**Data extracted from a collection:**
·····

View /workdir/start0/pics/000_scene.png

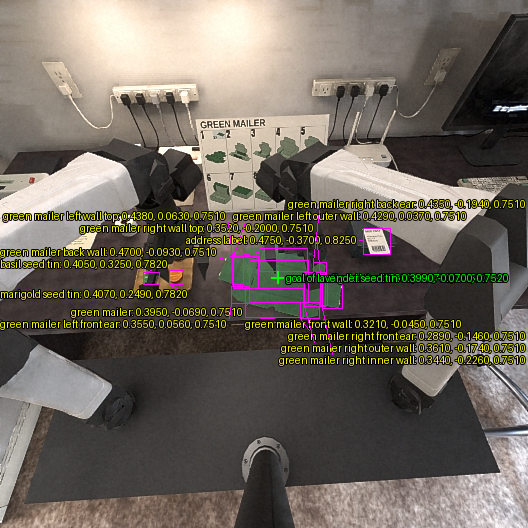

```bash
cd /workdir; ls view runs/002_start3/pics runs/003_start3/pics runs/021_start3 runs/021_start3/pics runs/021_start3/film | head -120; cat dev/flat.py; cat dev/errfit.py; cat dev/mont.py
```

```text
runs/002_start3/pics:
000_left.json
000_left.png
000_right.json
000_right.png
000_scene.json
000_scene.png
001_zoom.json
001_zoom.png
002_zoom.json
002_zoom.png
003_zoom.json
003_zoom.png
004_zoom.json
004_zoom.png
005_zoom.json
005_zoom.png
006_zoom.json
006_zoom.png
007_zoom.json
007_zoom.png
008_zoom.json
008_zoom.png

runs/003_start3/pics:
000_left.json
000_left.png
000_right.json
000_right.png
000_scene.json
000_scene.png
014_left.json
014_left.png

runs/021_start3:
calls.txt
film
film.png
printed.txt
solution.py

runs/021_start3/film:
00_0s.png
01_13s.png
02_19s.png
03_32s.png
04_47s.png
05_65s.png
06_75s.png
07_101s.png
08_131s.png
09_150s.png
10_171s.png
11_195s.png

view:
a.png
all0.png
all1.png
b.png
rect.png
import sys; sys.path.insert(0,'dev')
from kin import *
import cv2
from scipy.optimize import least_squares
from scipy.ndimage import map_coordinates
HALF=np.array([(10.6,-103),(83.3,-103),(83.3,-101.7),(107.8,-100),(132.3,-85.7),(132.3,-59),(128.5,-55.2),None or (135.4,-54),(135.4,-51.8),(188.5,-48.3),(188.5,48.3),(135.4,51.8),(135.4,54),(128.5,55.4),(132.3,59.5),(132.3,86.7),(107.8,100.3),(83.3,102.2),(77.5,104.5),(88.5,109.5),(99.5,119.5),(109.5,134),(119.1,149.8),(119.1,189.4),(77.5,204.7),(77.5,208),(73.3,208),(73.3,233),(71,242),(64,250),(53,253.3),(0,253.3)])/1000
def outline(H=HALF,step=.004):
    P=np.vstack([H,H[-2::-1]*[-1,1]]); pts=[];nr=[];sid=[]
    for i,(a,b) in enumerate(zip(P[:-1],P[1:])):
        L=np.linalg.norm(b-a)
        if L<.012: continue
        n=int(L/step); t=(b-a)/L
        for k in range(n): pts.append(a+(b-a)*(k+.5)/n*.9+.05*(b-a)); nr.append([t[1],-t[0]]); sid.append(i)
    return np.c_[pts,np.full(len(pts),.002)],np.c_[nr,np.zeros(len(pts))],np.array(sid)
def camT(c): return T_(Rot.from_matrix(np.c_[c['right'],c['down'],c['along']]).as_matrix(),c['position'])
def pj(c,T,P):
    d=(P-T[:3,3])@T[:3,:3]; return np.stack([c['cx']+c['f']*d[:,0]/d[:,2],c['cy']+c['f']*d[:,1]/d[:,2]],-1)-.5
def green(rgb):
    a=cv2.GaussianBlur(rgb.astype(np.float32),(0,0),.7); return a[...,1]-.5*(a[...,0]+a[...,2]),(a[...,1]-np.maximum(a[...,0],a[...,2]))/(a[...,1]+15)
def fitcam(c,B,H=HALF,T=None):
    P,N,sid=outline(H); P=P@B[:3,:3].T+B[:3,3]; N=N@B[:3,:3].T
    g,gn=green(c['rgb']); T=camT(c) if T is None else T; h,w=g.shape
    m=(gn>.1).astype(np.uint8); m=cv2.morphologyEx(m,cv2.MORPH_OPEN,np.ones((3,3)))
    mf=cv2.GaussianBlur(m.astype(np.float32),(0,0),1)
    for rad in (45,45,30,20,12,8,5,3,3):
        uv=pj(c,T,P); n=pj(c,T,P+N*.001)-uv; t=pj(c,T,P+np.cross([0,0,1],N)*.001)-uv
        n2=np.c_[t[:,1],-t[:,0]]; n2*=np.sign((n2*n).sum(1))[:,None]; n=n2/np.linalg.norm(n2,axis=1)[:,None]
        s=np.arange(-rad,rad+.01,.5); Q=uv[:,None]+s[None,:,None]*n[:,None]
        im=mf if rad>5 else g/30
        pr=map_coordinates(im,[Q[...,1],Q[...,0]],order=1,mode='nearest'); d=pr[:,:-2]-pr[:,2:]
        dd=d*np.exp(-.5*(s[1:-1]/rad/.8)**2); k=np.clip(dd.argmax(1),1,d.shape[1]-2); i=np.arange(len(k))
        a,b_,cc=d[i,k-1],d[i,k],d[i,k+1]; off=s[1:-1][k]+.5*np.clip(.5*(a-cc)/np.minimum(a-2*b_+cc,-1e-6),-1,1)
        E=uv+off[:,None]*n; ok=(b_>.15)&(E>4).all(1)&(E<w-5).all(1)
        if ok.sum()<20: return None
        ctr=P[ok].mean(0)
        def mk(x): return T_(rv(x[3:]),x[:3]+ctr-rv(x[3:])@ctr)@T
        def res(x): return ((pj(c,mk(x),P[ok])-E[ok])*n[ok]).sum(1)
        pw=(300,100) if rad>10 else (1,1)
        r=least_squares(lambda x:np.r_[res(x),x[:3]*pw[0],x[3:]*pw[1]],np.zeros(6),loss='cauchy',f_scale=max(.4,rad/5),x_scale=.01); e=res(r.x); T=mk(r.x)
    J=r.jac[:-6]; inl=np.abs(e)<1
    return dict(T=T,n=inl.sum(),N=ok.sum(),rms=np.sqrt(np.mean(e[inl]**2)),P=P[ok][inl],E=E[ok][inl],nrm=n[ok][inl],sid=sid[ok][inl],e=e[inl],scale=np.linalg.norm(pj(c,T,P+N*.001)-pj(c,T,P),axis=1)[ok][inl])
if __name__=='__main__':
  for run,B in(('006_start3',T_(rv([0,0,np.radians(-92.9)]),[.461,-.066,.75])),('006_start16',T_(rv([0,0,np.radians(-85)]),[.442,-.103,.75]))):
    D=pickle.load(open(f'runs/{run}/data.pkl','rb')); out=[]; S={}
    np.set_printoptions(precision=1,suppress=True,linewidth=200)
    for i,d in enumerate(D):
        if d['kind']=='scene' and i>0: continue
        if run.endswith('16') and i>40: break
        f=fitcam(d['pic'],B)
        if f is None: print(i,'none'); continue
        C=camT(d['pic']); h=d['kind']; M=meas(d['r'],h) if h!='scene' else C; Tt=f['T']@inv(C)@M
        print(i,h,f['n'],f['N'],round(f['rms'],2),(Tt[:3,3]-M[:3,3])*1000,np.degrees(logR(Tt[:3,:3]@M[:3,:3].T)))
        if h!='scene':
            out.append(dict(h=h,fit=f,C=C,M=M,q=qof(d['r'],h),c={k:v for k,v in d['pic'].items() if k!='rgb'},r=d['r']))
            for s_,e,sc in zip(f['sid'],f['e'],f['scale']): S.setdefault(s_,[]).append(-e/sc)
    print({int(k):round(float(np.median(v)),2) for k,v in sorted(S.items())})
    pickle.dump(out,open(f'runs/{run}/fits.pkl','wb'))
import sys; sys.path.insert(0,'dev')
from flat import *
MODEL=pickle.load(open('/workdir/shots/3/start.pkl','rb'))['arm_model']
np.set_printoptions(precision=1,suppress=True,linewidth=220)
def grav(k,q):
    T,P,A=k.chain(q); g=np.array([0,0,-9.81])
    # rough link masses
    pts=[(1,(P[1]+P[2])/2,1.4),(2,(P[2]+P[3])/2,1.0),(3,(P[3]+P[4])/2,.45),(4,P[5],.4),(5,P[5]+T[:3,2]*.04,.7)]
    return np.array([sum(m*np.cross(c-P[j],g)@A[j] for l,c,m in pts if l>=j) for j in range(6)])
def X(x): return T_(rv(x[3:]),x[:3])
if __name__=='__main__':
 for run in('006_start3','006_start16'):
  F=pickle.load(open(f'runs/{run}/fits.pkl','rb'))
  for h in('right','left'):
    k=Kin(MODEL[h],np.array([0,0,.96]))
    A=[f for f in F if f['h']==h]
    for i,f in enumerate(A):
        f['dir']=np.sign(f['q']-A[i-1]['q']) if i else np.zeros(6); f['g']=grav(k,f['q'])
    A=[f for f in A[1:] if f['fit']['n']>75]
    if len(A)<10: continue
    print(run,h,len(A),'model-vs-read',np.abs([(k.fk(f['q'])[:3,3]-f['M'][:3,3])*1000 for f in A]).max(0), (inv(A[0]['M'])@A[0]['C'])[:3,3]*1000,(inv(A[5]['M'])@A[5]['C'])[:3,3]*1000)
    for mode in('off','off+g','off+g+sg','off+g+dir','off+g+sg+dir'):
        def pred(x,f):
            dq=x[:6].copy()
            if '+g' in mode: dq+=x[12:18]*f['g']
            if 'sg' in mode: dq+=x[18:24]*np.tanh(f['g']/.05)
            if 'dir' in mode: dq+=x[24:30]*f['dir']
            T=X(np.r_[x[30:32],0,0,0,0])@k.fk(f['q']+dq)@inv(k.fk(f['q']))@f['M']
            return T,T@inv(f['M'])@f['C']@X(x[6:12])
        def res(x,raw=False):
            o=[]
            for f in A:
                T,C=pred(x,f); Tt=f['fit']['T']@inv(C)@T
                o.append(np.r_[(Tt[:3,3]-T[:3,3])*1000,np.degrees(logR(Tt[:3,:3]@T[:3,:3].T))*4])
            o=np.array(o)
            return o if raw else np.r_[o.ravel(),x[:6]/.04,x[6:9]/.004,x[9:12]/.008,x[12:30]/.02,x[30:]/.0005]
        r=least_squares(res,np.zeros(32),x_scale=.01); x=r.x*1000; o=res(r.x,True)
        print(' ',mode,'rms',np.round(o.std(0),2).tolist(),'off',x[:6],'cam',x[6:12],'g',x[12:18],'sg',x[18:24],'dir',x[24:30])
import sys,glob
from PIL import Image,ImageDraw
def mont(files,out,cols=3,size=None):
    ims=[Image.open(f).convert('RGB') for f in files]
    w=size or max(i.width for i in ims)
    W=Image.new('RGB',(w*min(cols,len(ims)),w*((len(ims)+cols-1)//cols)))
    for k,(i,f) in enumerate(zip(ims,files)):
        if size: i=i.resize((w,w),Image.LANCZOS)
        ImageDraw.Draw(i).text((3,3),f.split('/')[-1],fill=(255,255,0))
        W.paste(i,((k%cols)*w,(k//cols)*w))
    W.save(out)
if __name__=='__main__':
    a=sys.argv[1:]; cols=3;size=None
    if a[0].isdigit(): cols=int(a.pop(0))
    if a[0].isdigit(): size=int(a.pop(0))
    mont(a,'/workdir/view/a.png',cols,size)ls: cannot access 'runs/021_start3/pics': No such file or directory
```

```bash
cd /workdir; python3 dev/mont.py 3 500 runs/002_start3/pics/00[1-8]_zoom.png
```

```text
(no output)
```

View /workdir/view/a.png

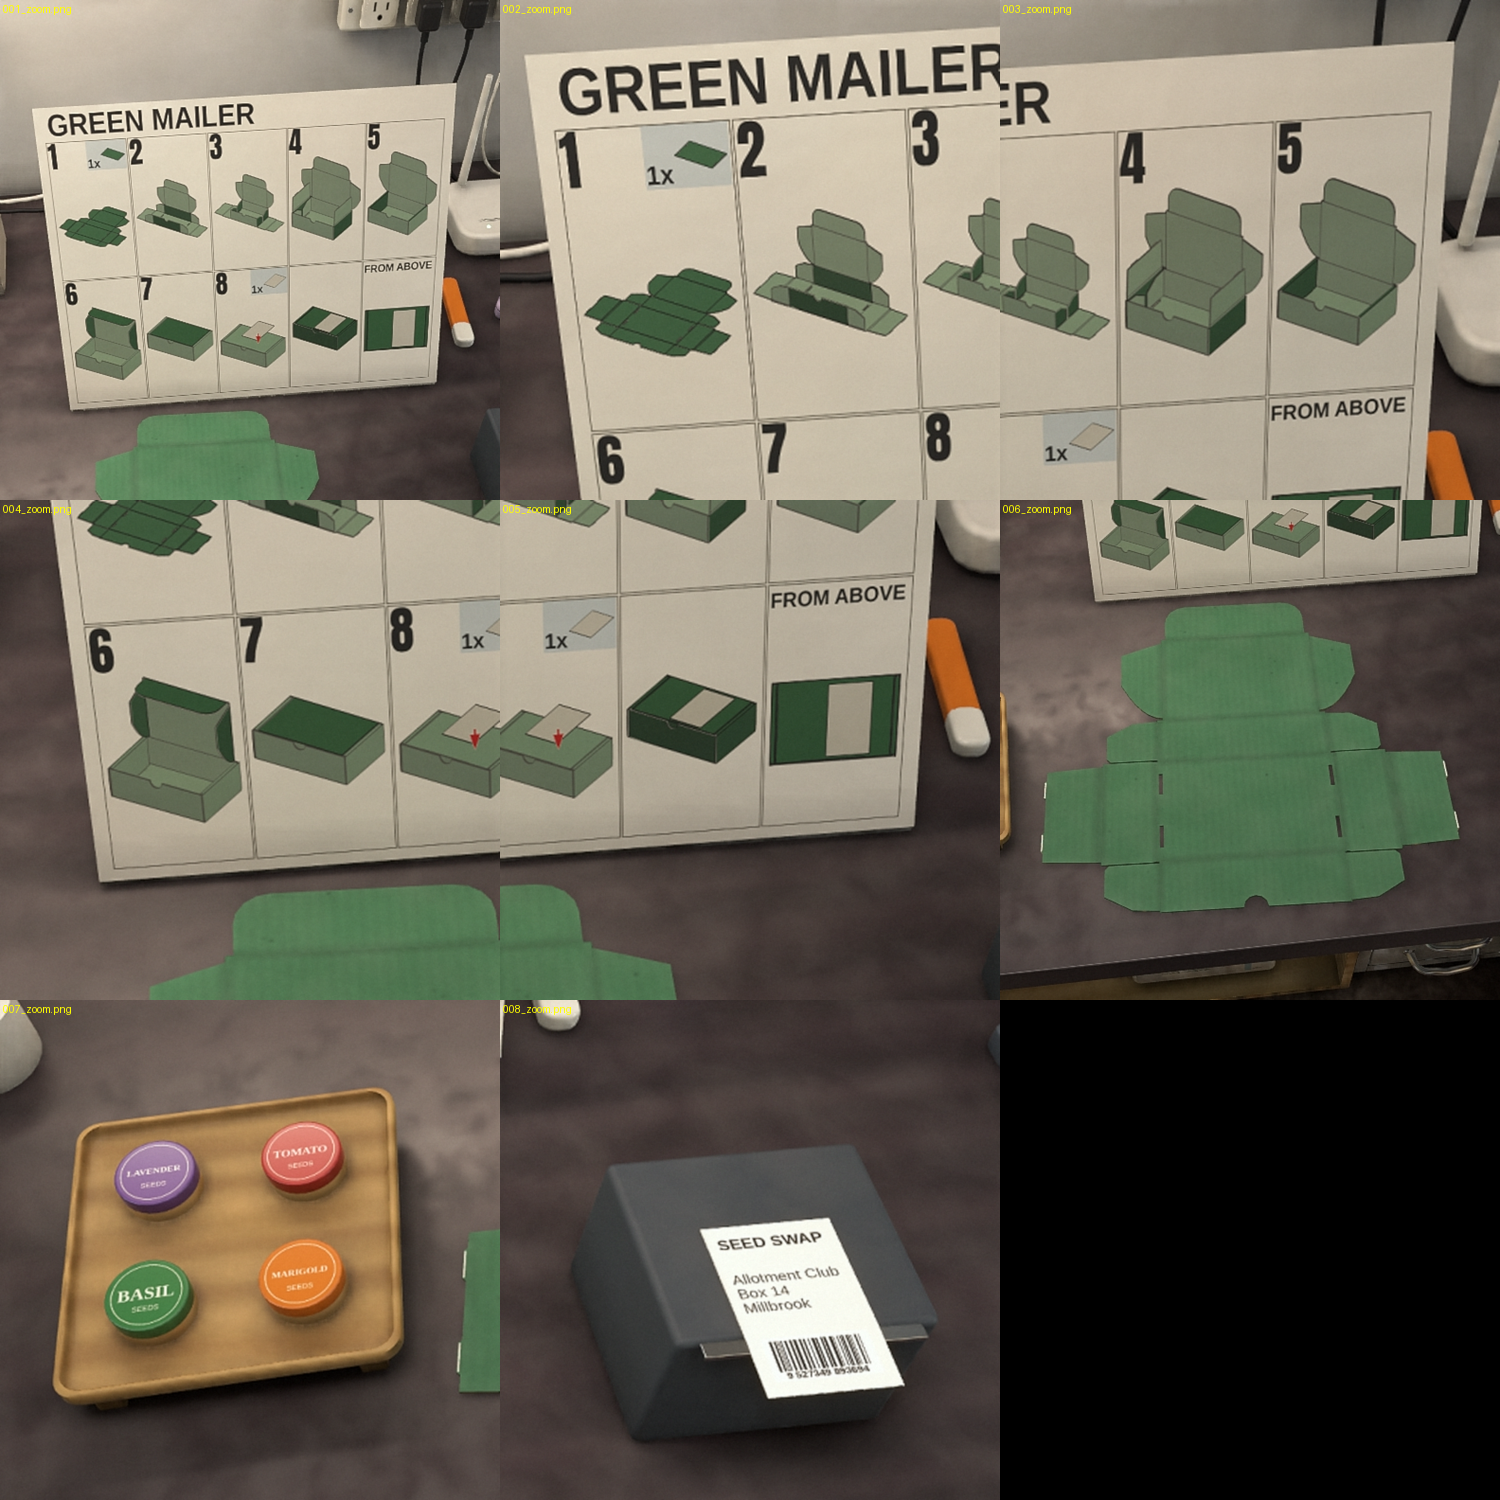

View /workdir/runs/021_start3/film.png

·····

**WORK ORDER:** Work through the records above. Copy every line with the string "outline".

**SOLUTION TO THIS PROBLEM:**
def outline(H=HALF,step=.004):
    P,N,sid=outline(H); P=P@B[:3,:3].T+B[:3,3]; N=N@B[:3,:3].T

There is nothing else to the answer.